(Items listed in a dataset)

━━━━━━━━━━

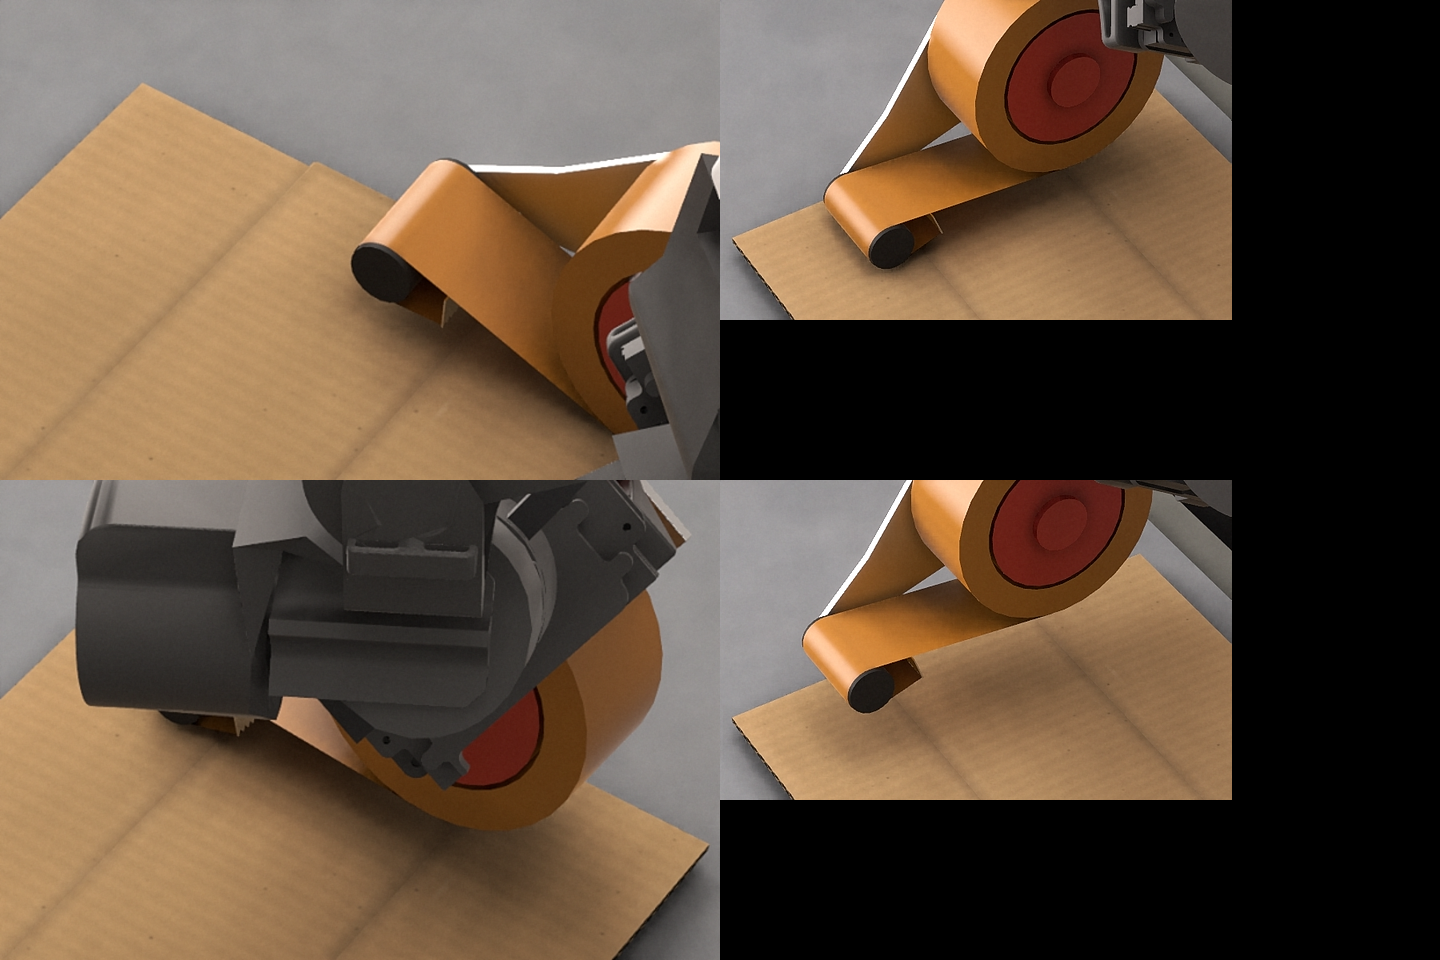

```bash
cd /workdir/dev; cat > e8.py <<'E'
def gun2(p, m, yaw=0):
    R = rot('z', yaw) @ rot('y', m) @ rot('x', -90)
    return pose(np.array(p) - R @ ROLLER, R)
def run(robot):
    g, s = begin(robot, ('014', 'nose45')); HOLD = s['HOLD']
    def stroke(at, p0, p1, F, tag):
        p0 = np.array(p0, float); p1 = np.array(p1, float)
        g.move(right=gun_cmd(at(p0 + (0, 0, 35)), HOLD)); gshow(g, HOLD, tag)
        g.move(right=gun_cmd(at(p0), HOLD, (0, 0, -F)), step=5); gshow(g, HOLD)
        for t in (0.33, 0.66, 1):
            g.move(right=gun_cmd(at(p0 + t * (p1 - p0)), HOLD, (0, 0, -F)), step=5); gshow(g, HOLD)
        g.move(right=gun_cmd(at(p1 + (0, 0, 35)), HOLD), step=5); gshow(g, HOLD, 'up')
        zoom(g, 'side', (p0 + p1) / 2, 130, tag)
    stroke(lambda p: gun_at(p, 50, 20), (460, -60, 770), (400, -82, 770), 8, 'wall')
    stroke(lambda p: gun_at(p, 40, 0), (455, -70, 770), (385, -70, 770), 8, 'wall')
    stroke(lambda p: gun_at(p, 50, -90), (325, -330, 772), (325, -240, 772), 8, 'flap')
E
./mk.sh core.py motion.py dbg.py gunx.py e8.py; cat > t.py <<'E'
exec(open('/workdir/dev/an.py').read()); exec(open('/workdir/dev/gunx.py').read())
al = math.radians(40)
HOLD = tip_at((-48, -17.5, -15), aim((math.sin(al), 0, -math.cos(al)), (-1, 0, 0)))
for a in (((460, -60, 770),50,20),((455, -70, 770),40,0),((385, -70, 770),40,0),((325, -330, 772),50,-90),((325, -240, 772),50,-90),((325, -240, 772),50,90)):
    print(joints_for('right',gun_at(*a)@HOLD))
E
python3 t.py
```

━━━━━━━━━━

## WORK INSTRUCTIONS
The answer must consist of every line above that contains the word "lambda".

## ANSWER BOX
    stroke(lambda p: gun_at(p, 50, 20), (460, -60, 770), (400, -82, 770), 8, 'wall')
    stroke(lambda p: gun_at(p, 40, 0), (455, -70, 770), (385, -70, 770), 8, 'wall')
    stroke(lambda p: gun_at(p, 50, -90), (325, -330, 772), (325, -240, 772), 8, 'flap')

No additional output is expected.